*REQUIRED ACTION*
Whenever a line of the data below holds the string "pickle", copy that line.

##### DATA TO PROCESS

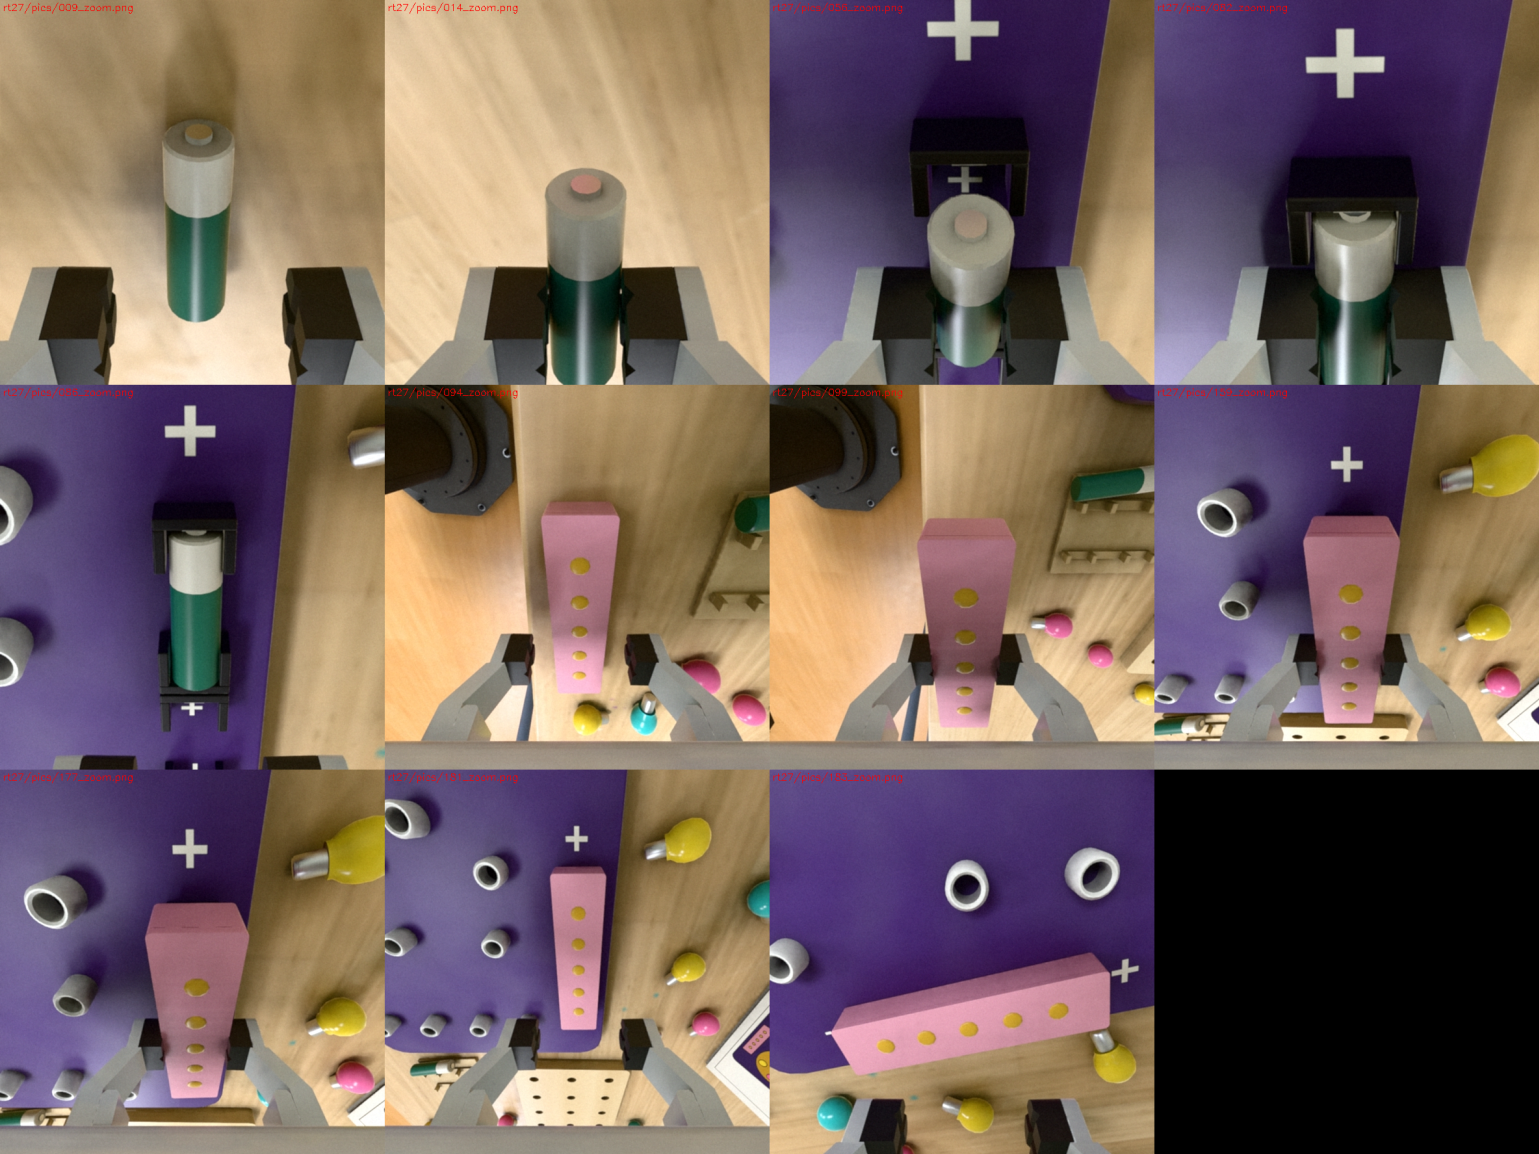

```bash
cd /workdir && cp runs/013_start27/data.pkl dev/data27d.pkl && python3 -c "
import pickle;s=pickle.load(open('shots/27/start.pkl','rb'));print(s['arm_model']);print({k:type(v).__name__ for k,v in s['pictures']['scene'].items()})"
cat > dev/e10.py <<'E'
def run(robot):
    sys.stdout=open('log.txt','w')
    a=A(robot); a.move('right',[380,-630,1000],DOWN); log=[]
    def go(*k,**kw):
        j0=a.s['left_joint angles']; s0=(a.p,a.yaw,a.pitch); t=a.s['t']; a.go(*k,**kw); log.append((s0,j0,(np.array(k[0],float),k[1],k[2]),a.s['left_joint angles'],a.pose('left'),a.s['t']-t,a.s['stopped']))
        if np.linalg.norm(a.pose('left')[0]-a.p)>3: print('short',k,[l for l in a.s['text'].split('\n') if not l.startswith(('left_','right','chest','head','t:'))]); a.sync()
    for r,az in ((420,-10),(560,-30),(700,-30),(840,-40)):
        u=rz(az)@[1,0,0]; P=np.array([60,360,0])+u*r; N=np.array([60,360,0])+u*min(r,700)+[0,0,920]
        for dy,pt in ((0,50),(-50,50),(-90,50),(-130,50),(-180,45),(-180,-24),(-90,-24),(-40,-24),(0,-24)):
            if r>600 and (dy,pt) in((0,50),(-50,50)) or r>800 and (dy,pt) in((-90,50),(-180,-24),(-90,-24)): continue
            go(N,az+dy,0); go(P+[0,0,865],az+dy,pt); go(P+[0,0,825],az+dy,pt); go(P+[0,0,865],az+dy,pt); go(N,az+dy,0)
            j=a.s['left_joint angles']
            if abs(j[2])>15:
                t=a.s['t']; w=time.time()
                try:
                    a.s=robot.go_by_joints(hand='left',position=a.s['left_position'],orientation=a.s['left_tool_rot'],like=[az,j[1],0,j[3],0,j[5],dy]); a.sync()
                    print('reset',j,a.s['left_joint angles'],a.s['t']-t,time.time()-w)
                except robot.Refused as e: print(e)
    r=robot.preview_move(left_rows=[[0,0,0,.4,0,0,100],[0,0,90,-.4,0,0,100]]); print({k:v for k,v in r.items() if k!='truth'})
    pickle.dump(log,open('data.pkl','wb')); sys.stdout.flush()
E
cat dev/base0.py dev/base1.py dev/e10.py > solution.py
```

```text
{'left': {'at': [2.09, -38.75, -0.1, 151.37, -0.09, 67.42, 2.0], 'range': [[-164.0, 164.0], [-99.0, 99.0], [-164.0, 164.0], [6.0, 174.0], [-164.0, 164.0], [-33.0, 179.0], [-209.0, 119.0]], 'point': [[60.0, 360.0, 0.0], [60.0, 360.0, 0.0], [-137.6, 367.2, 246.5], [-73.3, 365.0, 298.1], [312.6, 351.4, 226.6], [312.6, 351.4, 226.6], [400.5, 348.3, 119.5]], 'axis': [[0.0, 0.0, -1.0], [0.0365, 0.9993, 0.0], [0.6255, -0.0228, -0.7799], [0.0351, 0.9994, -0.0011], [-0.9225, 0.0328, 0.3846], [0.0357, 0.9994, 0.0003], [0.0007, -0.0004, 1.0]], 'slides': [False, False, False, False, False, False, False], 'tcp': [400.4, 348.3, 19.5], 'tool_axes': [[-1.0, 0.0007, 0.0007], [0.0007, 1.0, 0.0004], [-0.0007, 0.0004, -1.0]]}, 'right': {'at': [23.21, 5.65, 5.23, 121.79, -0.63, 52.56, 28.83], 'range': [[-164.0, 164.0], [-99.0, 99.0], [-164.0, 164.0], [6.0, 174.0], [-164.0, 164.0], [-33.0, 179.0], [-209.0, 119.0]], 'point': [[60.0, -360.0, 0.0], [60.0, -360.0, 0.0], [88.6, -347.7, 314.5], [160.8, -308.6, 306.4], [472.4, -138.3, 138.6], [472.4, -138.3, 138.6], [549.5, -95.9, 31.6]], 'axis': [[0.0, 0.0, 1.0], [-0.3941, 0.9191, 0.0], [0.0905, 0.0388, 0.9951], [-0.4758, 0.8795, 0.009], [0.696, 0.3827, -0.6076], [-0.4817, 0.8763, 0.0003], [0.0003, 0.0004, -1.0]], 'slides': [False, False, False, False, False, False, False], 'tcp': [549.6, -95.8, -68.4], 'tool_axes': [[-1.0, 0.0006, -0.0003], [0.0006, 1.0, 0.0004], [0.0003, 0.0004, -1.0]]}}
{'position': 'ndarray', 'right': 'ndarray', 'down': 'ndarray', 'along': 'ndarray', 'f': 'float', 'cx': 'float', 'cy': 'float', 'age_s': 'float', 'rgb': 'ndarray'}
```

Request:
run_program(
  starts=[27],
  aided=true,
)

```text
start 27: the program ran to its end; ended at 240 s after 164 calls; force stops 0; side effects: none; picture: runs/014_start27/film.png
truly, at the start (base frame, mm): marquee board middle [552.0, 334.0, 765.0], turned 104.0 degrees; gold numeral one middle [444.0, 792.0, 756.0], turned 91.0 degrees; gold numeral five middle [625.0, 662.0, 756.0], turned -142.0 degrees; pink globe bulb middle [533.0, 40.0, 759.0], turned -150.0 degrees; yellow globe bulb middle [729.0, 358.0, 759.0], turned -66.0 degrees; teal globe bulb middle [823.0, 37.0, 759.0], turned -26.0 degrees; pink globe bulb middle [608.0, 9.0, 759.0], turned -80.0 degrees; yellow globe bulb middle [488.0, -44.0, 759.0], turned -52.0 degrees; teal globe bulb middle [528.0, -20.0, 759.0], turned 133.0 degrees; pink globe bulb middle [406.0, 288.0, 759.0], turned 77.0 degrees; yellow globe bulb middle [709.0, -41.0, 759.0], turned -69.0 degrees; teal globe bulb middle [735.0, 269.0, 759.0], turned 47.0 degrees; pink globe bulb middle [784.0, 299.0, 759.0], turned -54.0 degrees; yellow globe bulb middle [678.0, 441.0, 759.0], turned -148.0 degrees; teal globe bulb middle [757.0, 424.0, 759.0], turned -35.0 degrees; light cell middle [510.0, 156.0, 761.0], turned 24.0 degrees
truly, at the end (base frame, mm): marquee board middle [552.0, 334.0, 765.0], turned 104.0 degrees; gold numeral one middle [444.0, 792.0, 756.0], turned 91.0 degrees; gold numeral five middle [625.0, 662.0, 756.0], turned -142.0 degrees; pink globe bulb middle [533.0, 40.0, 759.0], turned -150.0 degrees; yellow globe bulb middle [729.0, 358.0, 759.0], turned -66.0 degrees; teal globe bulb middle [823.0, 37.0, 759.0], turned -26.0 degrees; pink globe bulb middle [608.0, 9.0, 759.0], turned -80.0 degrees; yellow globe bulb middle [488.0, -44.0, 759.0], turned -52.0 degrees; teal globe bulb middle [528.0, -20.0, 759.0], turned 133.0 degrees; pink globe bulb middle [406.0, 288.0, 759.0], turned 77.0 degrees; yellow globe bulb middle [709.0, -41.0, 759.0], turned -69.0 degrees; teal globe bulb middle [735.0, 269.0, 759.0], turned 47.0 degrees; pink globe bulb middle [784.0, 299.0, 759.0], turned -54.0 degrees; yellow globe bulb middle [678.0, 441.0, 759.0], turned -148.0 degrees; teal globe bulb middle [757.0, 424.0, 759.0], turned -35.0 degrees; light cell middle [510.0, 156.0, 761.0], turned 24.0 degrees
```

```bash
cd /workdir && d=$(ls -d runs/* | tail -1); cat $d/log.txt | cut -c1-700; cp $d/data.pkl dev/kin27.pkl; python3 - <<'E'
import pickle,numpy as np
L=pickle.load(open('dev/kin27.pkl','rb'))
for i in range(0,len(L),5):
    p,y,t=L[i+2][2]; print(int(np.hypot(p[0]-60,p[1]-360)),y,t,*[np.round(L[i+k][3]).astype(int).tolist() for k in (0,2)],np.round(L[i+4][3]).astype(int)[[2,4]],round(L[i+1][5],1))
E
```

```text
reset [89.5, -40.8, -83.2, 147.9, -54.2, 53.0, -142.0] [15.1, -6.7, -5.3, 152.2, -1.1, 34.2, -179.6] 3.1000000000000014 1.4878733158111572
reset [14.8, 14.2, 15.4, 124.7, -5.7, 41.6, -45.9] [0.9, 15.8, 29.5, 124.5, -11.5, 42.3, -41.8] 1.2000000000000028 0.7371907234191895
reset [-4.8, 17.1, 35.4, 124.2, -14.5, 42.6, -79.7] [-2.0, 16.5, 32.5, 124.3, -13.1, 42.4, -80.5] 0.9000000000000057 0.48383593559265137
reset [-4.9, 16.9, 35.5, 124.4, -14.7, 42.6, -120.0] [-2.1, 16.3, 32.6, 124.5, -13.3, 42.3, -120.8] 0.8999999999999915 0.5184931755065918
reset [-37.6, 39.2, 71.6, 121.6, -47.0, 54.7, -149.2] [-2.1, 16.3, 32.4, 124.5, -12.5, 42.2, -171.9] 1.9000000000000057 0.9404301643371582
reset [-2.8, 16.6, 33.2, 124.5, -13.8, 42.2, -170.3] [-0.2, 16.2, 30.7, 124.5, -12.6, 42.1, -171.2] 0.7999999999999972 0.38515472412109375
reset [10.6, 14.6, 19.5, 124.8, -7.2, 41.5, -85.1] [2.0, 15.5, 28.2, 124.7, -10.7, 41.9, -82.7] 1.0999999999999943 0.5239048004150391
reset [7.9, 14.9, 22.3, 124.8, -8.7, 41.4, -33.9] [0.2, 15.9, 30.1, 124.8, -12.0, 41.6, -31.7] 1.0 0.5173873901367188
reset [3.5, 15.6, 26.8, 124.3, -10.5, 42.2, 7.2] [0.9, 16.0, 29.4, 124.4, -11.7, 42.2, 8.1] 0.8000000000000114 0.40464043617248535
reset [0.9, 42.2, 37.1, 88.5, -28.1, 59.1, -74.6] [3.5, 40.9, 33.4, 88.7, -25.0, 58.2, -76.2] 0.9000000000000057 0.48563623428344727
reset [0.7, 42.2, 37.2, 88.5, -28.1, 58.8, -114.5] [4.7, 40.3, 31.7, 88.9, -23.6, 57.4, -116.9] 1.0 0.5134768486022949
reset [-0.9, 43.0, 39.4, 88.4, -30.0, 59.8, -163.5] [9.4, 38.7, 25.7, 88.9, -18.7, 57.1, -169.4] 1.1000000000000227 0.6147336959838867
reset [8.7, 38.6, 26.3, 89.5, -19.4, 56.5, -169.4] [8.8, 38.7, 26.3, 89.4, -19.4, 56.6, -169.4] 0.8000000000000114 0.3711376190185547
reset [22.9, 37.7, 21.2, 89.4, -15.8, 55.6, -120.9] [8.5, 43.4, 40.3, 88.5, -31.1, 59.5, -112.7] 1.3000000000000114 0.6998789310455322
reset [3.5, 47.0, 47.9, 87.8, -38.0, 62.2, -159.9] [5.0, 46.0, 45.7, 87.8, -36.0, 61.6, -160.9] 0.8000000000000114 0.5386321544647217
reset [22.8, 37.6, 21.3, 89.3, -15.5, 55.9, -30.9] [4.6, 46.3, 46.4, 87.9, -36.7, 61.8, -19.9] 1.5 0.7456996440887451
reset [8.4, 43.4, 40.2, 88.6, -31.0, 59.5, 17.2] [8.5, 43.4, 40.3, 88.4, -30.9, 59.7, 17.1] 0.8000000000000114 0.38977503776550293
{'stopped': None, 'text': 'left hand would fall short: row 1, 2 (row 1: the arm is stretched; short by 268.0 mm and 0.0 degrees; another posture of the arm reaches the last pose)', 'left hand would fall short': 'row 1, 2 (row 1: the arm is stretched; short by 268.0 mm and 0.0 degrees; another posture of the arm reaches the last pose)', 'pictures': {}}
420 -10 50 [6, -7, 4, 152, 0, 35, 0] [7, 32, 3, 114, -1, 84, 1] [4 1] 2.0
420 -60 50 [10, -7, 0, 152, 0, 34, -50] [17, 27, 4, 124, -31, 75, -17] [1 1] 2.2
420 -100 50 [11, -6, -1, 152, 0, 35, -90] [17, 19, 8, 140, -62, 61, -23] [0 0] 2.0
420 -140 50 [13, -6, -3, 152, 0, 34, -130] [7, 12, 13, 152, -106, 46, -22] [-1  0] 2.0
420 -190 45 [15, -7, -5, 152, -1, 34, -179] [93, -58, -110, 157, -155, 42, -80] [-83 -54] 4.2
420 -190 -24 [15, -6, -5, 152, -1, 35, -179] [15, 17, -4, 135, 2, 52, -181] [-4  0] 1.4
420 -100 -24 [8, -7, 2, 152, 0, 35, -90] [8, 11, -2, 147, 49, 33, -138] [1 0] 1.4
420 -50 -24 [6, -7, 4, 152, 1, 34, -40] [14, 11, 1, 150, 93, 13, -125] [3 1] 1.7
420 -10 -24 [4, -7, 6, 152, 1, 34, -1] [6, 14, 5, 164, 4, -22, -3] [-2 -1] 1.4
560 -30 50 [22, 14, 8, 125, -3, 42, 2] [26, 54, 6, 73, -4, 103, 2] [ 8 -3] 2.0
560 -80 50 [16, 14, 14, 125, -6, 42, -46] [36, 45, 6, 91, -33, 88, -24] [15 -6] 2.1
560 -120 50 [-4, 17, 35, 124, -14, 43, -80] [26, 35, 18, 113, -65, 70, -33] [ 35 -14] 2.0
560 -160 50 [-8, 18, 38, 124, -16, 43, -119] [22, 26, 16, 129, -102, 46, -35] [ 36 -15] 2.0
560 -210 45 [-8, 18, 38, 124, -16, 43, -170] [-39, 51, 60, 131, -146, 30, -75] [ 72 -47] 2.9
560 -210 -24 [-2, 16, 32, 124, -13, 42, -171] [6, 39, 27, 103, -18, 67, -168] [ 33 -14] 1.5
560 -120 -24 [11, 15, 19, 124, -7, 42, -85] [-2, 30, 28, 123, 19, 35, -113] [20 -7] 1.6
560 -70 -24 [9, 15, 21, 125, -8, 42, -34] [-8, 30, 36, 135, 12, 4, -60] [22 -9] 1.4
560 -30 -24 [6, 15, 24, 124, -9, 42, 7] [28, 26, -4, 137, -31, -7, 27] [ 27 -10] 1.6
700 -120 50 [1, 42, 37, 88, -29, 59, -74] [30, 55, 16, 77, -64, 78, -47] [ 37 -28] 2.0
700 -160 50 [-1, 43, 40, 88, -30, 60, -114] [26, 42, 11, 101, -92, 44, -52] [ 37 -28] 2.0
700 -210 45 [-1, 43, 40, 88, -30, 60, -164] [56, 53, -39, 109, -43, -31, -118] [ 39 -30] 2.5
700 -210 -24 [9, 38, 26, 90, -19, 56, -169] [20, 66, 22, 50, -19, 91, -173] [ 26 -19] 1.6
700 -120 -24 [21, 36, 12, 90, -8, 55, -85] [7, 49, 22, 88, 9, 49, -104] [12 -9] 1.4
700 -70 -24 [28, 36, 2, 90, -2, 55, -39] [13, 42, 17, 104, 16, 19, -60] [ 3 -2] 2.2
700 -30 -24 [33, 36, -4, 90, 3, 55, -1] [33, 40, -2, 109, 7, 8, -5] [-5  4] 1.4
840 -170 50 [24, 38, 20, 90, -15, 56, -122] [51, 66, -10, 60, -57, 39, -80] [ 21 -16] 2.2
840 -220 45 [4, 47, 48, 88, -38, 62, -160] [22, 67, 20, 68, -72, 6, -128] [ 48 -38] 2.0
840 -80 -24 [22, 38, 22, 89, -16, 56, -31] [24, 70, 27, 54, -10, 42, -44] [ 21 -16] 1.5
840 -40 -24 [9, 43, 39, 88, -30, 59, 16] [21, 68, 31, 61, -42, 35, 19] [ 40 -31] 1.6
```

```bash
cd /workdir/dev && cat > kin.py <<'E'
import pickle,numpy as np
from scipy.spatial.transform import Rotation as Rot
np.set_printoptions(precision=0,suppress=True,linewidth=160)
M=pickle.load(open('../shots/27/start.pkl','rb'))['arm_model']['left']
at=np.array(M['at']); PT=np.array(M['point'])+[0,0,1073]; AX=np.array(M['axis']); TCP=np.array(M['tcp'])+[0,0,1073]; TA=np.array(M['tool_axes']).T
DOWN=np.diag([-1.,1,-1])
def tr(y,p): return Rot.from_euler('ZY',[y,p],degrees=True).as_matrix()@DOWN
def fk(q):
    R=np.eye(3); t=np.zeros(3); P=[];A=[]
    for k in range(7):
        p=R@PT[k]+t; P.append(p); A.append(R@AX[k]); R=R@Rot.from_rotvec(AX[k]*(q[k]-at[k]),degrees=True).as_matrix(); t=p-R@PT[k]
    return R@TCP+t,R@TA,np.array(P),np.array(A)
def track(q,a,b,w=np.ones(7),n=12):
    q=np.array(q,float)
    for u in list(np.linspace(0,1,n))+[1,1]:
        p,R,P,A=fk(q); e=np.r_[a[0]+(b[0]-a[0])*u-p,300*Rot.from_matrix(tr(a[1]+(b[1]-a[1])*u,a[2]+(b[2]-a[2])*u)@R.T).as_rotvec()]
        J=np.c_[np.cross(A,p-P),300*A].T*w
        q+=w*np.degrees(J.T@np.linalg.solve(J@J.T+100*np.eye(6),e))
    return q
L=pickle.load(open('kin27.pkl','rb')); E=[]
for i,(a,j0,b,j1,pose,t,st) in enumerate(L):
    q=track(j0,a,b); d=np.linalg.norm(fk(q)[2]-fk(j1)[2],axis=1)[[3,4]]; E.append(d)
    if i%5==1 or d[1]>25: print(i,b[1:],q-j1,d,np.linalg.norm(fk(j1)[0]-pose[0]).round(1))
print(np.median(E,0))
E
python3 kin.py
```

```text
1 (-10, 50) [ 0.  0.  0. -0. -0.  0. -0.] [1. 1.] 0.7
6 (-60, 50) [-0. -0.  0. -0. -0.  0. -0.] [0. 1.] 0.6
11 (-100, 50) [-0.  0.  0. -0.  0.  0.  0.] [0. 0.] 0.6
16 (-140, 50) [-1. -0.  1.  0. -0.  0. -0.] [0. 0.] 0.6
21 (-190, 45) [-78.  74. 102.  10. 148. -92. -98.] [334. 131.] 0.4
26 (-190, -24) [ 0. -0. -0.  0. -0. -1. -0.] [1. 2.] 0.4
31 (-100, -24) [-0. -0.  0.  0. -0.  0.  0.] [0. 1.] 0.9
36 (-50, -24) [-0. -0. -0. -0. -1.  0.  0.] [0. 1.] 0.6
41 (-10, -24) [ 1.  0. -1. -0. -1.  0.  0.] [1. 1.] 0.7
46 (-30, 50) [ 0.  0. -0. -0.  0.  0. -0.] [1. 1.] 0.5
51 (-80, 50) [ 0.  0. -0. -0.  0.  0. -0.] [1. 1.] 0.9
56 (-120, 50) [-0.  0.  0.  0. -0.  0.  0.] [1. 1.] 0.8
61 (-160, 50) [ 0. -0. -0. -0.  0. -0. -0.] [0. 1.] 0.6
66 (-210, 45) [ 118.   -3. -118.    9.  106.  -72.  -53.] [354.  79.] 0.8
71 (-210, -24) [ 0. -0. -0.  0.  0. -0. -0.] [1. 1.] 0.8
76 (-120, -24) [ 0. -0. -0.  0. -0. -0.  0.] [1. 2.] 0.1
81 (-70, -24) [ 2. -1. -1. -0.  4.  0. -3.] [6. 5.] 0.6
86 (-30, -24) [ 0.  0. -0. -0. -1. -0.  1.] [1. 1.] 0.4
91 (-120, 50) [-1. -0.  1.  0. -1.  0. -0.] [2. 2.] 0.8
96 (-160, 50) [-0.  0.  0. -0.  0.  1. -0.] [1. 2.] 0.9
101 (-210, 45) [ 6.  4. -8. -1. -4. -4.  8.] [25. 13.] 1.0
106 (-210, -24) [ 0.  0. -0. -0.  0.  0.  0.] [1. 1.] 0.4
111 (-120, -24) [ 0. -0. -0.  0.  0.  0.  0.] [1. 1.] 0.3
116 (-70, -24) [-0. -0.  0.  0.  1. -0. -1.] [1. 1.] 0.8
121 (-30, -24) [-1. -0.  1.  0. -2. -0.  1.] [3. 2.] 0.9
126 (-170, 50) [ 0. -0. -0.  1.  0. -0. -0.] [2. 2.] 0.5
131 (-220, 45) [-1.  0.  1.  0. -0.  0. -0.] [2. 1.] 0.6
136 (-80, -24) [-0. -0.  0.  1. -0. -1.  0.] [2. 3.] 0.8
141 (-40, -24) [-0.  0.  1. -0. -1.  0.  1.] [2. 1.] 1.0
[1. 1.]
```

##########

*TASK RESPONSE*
import pickle;s=pickle.load(open('shots/27/start.pkl','rb'));print(s['arm_model']);print({k:type(v).__name__ for k,v in s['pictures']['scene'].items()})"
    pickle.dump(log,open('data.pkl','wb')); sys.stdout.flush()
import pickle,numpy as np
L=pickle.load(open('dev/kin27.pkl','rb'))
import pickle,numpy as np
M=pickle.load(open('../shots/27/start.pkl','rb'))['arm_model']['left']
L=pickle.load(open('kin27.pkl','rb')); E=[]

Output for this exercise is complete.